Сибирская Вандея. Судьба атамана Анненкова - стр. 16
А вот портрет Анненкова, сочиненный современным писакой-газетчиком:
«Древние аксакалы запомнили его в черкеске, с огромной, почти до колен, деревянной кобурой и плеткой в руке, которой он хлестал непокорных направо и налево» [27].
Интересно, на каких дорогах Семиречья встречал сегодня этот молодой автор аксакалов, воочию видевших Анненкова, и что же, интересно, хранил тот в кобуре столь гигантских размеров? Для 7,63 миллиметрового автоматического пистолета Маузера, широко применявшегося во время Гражданской войны в России в 1918–1920 годах, кобура, нарисованная этим «художником», явно великовата! Да и с плеткой он попал впросак: на судебном заседании 30 июля Анненков говорил, что никогда он даже в руках не держал плетку, а ходил все время со стеком. И никогда не носил черкески.
Для подобных писак сейчас очень удобно творить вымыслы о времени и людях, давно ушедших в прошлое. Нет уже в живых ни анненковцев, ни красных, ни белых, ни людей любой другой окраски, которые могли бы их опровергнуть.
Некто Гущин, который знал Анненкова и видел его перед выездом в СССР и о котором мы еще скажем в своем месте, отвечая на письмо генералу П.Н. Краснову, писал, что долгие годы тюрьмы в Урумчи со всякими китайскими средствами для ослабления воли заключенного сделали свое дело. Китайское начальство выпустило из урумчийской тюрьмы человека, уже неспособного ни к какому действию. Он отмечал, что самого Анненкова как вождя, как атамана в 1925–1926 годах уже не было. Не было его и как бойца, и как политического деятеля; было только тело, облик того человека, исполненного воинского духа, который когда-то раньше водил его братьев-партизан на ратные подвиги. Большевикам достался больной, усталый, вконец опустошенный и начисто до самых глубин существа разбитый человек-полутруп. Вахмистр Лисихин, старый анненковец, после посещения своего атамана запил мертвую и плача приговаривал: нет брата-атамана [28]!
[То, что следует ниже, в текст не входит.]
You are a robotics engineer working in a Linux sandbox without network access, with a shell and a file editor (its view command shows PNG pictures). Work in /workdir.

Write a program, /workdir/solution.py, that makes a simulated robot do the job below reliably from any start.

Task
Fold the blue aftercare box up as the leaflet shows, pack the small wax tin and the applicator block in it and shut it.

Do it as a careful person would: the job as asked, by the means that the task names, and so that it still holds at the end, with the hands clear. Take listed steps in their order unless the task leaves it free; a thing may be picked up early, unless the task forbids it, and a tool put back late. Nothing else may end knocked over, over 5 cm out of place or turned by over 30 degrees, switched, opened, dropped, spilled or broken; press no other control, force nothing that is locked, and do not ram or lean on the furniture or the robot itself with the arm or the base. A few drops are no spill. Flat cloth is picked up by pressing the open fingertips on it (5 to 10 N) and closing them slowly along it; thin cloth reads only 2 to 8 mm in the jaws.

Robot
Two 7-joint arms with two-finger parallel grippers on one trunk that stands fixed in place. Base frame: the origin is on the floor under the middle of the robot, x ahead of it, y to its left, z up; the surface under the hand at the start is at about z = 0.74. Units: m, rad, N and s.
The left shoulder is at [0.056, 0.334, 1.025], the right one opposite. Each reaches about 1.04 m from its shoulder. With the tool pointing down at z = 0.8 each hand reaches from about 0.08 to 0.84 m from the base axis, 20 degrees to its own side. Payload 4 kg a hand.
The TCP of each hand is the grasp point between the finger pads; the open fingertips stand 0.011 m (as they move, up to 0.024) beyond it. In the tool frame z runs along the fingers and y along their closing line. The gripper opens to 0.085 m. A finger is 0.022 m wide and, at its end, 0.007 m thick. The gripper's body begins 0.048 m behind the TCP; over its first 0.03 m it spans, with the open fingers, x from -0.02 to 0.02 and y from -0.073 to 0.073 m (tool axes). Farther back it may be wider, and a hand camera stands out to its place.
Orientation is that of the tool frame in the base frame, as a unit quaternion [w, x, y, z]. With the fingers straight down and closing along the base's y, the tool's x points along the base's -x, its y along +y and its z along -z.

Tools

Еще один штрих к портрету атамана, относящийся тоже к 1926 году, времени, когда М. Зюк доставил Анненкова в Москву, добавила сестра М. Зюка Раиса Идрис. Она вспоминает: «Я сама принимала “гостя” – атамана Анненкова у брата и хорошо помню встречу с ним. В комнате было два человека, на полу стояли чемоданы… Первый со мной подчеркнуто вежливо поздоровался. Это был высокий в полувоенной форме человек. Он подал мне руку. Меня поразила рука: вся в татуировке, тонкая, холодная и какая-то очень цепкая. Это был высокий, загорелый в военной форме гражданин, мужчина лет сорока, взгляд холодный, пронзительный, лицо суровое, губы кривятся то ли иронически, то ли горестно, но больше всего меня поразила его прическа. Волосы коротко острижены как у белогвардейца» [29].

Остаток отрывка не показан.